+ Paracha Tsav : (Dvar Torah prononcé dans le cadre d’un mariage)
Dans notre paracha, il est écrit : « Quant au feu de l’autel, il doit y brûler sans s’éteindre » (Tsav 6;5)
La guémara (Talmud de Jérusalem – Yoma 4:6) commente = [il devait y brûler] même pendant qu’ils voyageaient (« af bémaso’ot »).

Il est écrit dans le Shéma :
– « béchivté’ha bévété’ha » = quand tu seras assis dans ta maison
– et aussi : « bélé’hté’ha badéré’h » = quand tu marcheras sur le chemin

Nos Sages comparent le Mizbéa’h au coeur, ainsi notre paracha nous ordonne d’y entretenir constamment un feu éclatant d’amour de D., de désir sincère de faire le bien à autrui, … et celà quelles que soient les situations (en public, en privée, …).

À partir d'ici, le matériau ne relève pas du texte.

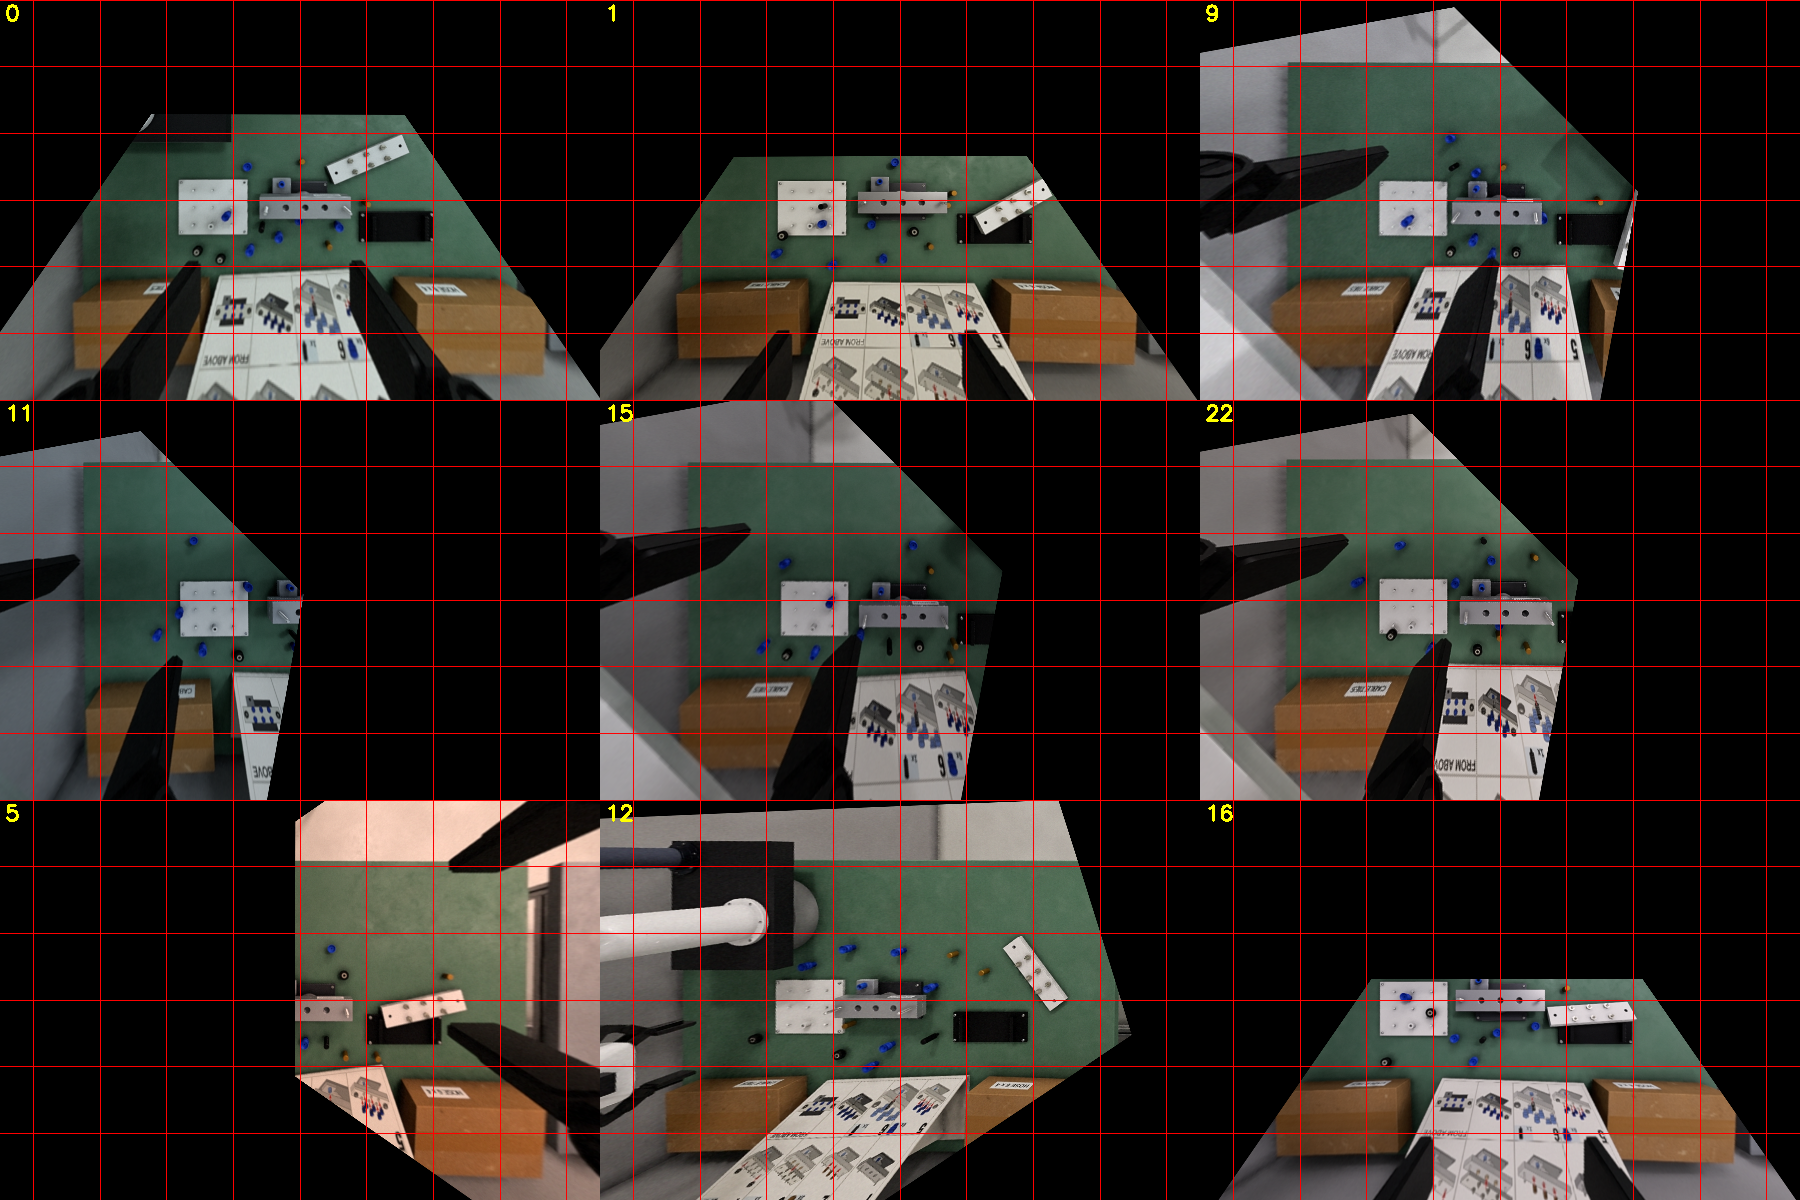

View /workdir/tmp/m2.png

On connaît tous des personnes qui vivent la religion avec un paradoxe (ex : observer tous les rituels/lois à la synagogue, mais être beaucoup moins observant dès qu’il s’agit d’argent, de son égo/honneur,…) .

N’oublions pas que rien n’est caché à D.
D. veut de nous le coeur (la Torah commence et finit par 2 lettres formant le mot hébraïque coeur – lèv), et veut que nous soyons intègres, alors évitons de nous mentir et tâchons d’être honnêtes et d’agir pour le mieux en toute bonne foi.

Allumons et maintenons constamment/en toutes situations, un feu pur et flambloyant dans notre coeur!!

 

Source (b »h) : issu d’une série de divré Torah sur la paracha de la semaine, que le Rabbi Moshé Bogomilsky a prononcé pour des mariages (adaptation et traduction personnelle b »h).
Que le mérite de ces cours puisse permettre, à toute personne du klal Israël, de trouver son conjoint facilement et rapidement, b »h.